Plasmid Amount of DNA Strain Ligation ratio (vector:insert by volume) Number of colonies
P108 (vector control) 7 ul 100 ul DH5-alpha 2 (vector)!6 (water) 0
P45+108 7 ul 100 ul DH5-alpha 2:6 1
P17 in p15A (vector control) 7 ul 100 ul DH5-alpha 1 (vector):7 (water) 188
(P17 in p15A)+P39 7 ul 50 ul TOP10 1:7 1
(P17 in p15A)+P39 7 ul 100 ul DH5-alpha 1:7 0
(P17 in p15A)+P38 7 ul 50 ul TOP10 1:7 3
(P17 in p15A)+P38 7 ul 100 ul DH5-alpha 1:7 0

Colony PCR 8/9

We picked all of the noncontrol colonies and one control colony for colony PCR using the BBp/sfx primers.

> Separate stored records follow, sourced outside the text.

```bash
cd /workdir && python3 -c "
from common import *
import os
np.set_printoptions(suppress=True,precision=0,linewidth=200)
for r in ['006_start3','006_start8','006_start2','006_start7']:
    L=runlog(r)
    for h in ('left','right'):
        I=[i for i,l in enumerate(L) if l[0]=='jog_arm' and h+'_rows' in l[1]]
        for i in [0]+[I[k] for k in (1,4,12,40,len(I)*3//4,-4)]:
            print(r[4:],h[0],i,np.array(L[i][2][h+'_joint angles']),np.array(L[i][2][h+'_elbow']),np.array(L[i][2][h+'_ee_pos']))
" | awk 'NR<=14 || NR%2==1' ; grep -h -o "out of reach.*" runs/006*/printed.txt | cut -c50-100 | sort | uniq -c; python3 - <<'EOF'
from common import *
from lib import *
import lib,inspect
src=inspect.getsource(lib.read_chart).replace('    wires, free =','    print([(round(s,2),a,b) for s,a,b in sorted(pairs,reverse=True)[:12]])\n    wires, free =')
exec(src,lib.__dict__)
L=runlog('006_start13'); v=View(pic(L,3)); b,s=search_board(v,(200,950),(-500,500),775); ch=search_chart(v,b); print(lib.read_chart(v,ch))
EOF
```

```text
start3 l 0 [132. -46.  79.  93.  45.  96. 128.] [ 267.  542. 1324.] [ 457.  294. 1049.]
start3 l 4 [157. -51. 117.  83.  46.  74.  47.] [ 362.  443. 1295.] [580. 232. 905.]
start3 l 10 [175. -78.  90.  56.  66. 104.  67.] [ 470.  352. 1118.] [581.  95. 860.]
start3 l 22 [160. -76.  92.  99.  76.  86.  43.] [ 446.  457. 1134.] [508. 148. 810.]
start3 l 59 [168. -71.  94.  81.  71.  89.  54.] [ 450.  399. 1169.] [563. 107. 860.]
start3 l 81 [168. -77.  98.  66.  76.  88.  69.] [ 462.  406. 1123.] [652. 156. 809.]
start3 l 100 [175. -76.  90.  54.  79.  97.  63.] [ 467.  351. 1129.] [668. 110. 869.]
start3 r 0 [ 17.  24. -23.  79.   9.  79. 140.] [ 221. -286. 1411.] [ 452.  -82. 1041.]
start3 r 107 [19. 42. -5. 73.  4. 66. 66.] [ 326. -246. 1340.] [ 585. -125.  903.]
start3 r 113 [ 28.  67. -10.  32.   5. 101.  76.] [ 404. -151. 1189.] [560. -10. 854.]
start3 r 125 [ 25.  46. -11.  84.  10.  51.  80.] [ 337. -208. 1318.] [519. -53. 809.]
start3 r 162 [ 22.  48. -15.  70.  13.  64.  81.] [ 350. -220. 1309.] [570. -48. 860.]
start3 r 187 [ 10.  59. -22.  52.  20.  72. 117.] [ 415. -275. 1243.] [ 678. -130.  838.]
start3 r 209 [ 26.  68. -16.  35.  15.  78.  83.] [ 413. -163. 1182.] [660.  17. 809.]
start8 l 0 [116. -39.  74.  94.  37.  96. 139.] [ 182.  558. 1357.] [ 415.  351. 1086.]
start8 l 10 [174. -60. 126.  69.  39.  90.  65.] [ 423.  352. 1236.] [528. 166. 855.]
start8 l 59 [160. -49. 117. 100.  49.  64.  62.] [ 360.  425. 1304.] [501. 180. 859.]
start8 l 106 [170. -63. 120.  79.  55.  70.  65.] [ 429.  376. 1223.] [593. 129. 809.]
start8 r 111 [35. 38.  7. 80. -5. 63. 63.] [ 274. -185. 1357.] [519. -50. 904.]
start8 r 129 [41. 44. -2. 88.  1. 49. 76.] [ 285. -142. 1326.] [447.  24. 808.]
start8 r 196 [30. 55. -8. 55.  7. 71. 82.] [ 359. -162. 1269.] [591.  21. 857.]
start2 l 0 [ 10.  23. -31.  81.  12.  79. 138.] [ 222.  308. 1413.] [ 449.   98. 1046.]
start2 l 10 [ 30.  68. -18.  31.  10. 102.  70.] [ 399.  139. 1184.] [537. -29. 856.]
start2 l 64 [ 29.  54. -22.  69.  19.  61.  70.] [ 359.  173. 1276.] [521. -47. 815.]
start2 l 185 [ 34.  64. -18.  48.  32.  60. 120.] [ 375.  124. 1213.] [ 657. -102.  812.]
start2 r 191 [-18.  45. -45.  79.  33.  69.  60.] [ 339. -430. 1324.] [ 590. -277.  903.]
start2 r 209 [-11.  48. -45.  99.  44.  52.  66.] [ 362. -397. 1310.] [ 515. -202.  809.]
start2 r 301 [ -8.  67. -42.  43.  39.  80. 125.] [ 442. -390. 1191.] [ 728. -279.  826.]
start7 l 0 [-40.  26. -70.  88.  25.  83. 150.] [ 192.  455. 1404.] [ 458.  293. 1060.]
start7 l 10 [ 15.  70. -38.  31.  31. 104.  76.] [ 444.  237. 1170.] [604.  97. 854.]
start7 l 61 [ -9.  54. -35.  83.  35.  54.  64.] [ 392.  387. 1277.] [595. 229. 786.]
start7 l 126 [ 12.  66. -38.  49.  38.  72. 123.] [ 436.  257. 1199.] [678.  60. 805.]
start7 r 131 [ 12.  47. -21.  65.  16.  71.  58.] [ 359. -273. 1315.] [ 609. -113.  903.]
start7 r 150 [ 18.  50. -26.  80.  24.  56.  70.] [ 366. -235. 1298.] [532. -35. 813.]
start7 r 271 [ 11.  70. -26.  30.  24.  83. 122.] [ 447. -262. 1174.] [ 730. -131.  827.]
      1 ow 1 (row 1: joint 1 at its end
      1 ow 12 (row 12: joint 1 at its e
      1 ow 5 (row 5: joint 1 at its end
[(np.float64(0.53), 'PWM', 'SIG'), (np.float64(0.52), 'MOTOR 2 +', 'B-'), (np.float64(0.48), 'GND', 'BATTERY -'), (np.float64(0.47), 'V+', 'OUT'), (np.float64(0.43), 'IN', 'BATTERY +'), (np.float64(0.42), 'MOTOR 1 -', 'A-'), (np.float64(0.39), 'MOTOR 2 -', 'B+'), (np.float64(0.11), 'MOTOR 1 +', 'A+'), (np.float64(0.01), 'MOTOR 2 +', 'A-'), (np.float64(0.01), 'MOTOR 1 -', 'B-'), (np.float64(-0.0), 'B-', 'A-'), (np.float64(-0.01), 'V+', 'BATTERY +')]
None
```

08-09 colony mxh.jpg 1.2% E-gel visualized using EtBr/UV
Lane Contents (approx. expected band size)
1 P39+P17 in P1/3- col#1 (~940bp)
2-5 P38+P17 in P1/3- col#2-5 (~940bp)
6 1kb ladder
8-9 P108+P45 (same sample) (~2.3kb)
10 ligation control (no insert)

Since the bands are at least plausible, the P38/39 in P1/3 samples were grown up and miniprepped.

Retransformation 8/9

We retransformed 5μL of the P39+17 in P1/3 ligation into 50μL DH5α and obtained two colonies.

Colony PCR shows that one of these does not contain the right construct. The other was set up in 5ml culture.

08-10 colpcr ta.jpg

1kb ladder, colony A, colony B (both should have ~950 products if correct)

New ligations and transformations 08/10

We retransformed our old P108+45 (2:6 vector to insert) ligation and the old vector control. We also did this ligation over with a 2:1 molecular ratio of insert to vector. Both P108 (4155 bp) and P45 (876 bp) were about 17 ng/μL. We used a ratio of 5.4:2.3 vector to insert by volume.

Transforming LacZ parts

We attempted to transform the following parts: I732017, E0435, E0435, I732005 into our competent DH5α. E0435 (on CM) had 0 colonies). The others (on Carb) had 10-20 extremely small colonies (after 16+hrs of incubation) each. We picked 2 of each for liquid culture, but none grew.

We requested the parts directly from MIT.